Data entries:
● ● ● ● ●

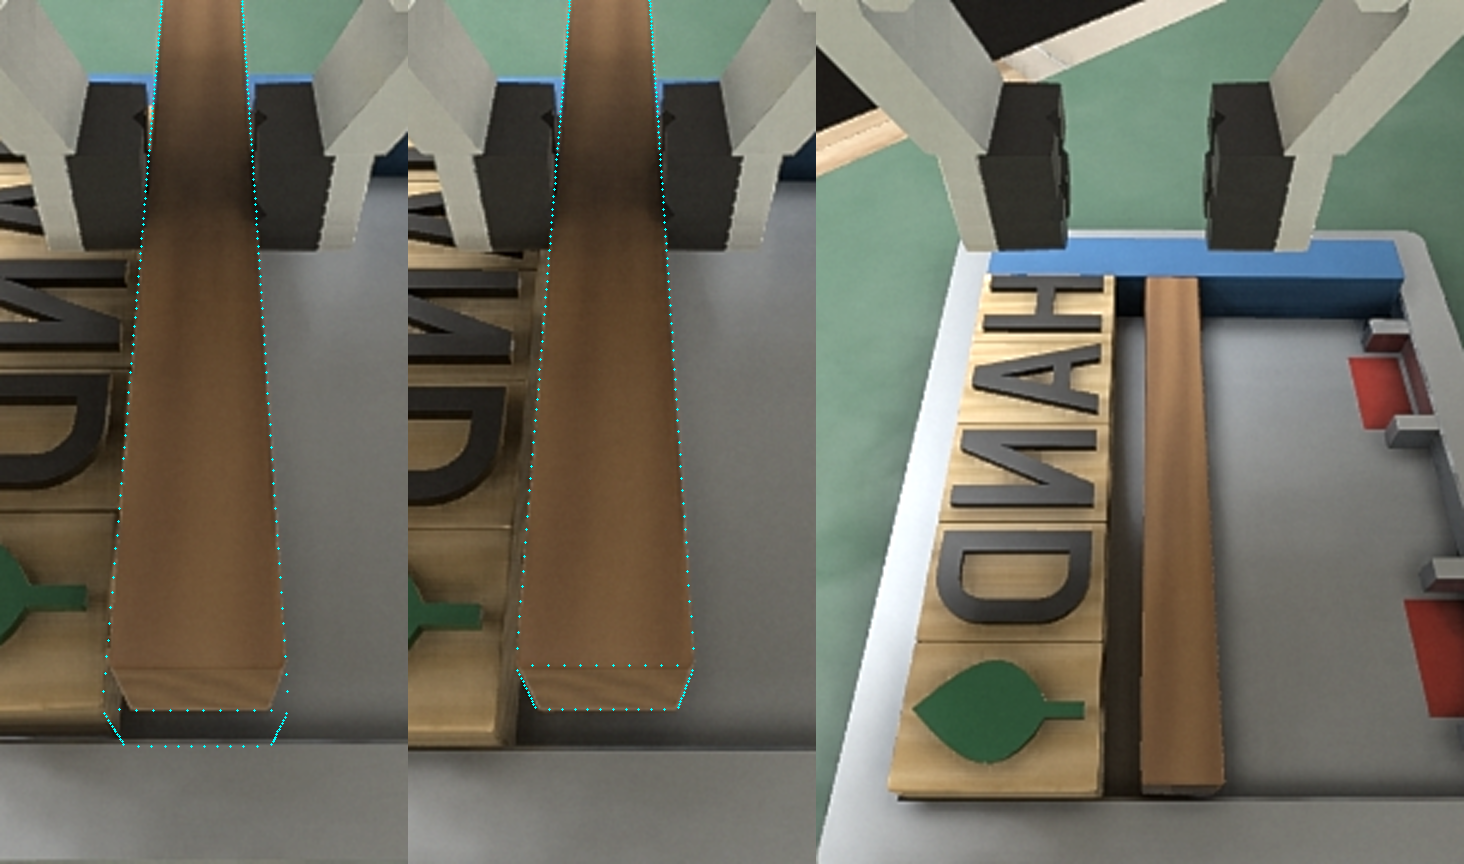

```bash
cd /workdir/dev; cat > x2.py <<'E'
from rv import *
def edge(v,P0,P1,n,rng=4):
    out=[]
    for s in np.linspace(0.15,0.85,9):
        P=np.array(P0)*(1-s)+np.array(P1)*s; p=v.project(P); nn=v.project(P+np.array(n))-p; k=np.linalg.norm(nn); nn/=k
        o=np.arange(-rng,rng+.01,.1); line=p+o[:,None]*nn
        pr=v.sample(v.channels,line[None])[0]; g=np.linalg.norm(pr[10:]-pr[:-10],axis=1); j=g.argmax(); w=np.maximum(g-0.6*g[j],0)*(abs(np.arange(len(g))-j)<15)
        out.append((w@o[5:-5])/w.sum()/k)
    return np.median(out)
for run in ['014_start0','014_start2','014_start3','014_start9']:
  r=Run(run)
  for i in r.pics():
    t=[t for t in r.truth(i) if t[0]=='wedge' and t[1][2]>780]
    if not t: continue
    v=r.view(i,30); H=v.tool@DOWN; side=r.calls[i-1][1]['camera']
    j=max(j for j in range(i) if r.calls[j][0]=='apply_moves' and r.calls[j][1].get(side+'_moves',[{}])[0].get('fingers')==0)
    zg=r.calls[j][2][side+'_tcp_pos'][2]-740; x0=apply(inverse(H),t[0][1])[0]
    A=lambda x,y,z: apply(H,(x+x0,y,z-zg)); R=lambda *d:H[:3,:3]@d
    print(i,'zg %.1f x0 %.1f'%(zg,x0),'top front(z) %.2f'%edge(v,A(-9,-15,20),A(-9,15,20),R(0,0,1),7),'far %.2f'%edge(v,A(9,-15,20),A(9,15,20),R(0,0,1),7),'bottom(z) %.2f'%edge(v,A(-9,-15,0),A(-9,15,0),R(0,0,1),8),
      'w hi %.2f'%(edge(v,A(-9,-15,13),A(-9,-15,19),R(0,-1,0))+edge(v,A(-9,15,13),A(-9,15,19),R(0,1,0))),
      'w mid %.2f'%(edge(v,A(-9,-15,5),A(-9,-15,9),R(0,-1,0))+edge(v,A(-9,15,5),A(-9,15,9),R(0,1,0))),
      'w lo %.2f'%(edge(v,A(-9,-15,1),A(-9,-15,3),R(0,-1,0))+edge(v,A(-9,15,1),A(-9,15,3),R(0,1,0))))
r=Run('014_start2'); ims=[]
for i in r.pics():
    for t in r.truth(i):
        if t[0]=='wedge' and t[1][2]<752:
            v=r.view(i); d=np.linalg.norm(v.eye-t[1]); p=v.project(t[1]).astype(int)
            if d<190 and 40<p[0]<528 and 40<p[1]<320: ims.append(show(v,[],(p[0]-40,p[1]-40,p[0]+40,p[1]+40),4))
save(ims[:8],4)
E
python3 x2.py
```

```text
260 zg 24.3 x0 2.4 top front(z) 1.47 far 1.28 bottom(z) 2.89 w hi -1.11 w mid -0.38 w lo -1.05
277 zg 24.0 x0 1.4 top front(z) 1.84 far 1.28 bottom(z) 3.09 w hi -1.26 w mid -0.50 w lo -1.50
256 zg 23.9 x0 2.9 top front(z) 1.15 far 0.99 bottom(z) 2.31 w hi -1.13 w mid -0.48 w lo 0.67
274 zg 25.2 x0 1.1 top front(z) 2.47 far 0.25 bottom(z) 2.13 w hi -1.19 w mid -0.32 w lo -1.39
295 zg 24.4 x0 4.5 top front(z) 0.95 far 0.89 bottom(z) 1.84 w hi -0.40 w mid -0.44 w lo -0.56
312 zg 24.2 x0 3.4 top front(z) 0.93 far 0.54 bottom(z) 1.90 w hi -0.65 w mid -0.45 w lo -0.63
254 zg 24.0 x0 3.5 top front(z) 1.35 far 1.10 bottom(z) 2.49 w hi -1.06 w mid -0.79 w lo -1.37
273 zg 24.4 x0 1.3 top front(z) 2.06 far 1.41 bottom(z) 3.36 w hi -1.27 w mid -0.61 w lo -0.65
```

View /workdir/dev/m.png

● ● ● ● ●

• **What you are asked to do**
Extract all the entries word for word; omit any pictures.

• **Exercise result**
```bash
cd /workdir/dev; cat > x2.py <<'E'
from rv import *
def edge(v,P0,P1,n,rng=4):
    out=[]
    for s in np.linspace(0.15,0.85,9):
        P=np.array(P0)*(1-s)+np.array(P1)*s; p=v.project(P); nn=v.project(P+np.array(n))-p; k=np.linalg.norm(nn); nn/=k
        o=np.arange(-rng,rng+.01,.1); line=p+o[:,None]*nn
        pr=v.sample(v.channels,line[None])[0]; g=np.linalg.norm(pr[10:]-pr[:-10],axis=1); j=g.argmax(); w=np.maximum(g-0.6*g[j],0)*(abs(np.arange(len(g))-j)<15)
        out.append((w@o[5:-5])/w.sum()/k)
    return np.median(out)
for run in ['014_start0','014_start2','014_start3','014_start9']:
  r=Run(run)
  for i in r.pics():
    t=[t for t in r.truth(i) if t[0]=='wedge' and t[1][2]>780]
    if not t: continue
    v=r.view(i,30); H=v.tool@DOWN; side=r.calls[i-1][1]['camera']
    j=max(j for j in range(i) if r.calls[j][0]=='apply_moves' and r.calls[j][1].get(side+'_moves',[{}])[0].get('fingers')==0)
    zg=r.calls[j][2][side+'_tcp_pos'][2]-740; x0=apply(inverse(H),t[0][1])[0]
    A=lambda x,y,z: apply(H,(x+x0,y,z-zg)); R=lambda *d:H[:3,:3]@d
    print(i,'zg %.1f x0 %.1f'%(zg,x0),'top front(z) %.2f'%edge(v,A(-9,-15,20),A(-9,15,20),R(0,0,1),7),'far %.2f'%edge(v,A(9,-15,20),A(9,15,20),R(0,0,1),7),'bottom(z) %.2f'%edge(v,A(-9,-15,0),A(-9,15,0),R(0,0,1),8),
      'w hi %.2f'%(edge(v,A(-9,-15,13),A(-9,-15,19),R(0,-1,0))+edge(v,A(-9,15,13),A(-9,15,19),R(0,1,0))),
      'w mid %.2f'%(edge(v,A(-9,-15,5),A(-9,-15,9),R(0,-1,0))+edge(v,A(-9,15,5),A(-9,15,9),R(0,1,0))),
      'w lo %.2f'%(edge(v,A(-9,-15,1),A(-9,-15,3),R(0,-1,0))+edge(v,A(-9,15,1),A(-9,15,3),R(0,1,0))))
r=Run('014_start2'); ims=[]
for i in r.pics():
    for t in r.truth(i):
        if t[0]=='wedge' and t[1][2]<752:
            v=r.view(i); d=np.linalg.norm(v.eye-t[1]); p=v.project(t[1]).astype(int)
            if d<190 and 40<p[0]<528 and 40<p[1]<320: ims.append(show(v,[],(p[0]-40,p[1]-40,p[0]+40,p[1]+40),4))
save(ims[:8],4)
E
python3 x2.py
```

```text
260 zg 24.3 x0 2.4 top front(z) 1.47 far 1.28 bottom(z) 2.89 w hi -1.11 w mid -0.38 w lo -1.05
277 zg 24.0 x0 1.4 top front(z) 1.84 far 1.28 bottom(z) 3.09 w hi -1.26 w mid -0.50 w lo -1.50
256 zg 23.9 x0 2.9 top front(z) 1.15 far 0.99 bottom(z) 2.31 w hi -1.13 w mid -0.48 w lo 0.67
274 zg 25.2 x0 1.1 top front(z) 2.47 far 0.25 bottom(z) 2.13 w hi -1.19 w mid -0.32 w lo -1.39
295 zg 24.4 x0 4.5 top front(z) 0.95 far 0.89 bottom(z) 1.84 w hi -0.40 w mid -0.44 w lo -0.56
312 zg 24.2 x0 3.4 top front(z) 0.93 far 0.54 bottom(z) 1.90 w hi -0.65 w mid -0.45 w lo -0.63
254 zg 24.0 x0 3.5 top front(z) 1.35 far 1.10 bottom(z) 2.49 w hi -1.06 w mid -0.79 w lo -1.37
273 zg 24.4 x0 1.3 top front(z) 2.06 far 1.41 bottom(z) 3.36 w hi -1.27 w mid -0.61 w lo -0.65
```

View /workdir/dev/m.png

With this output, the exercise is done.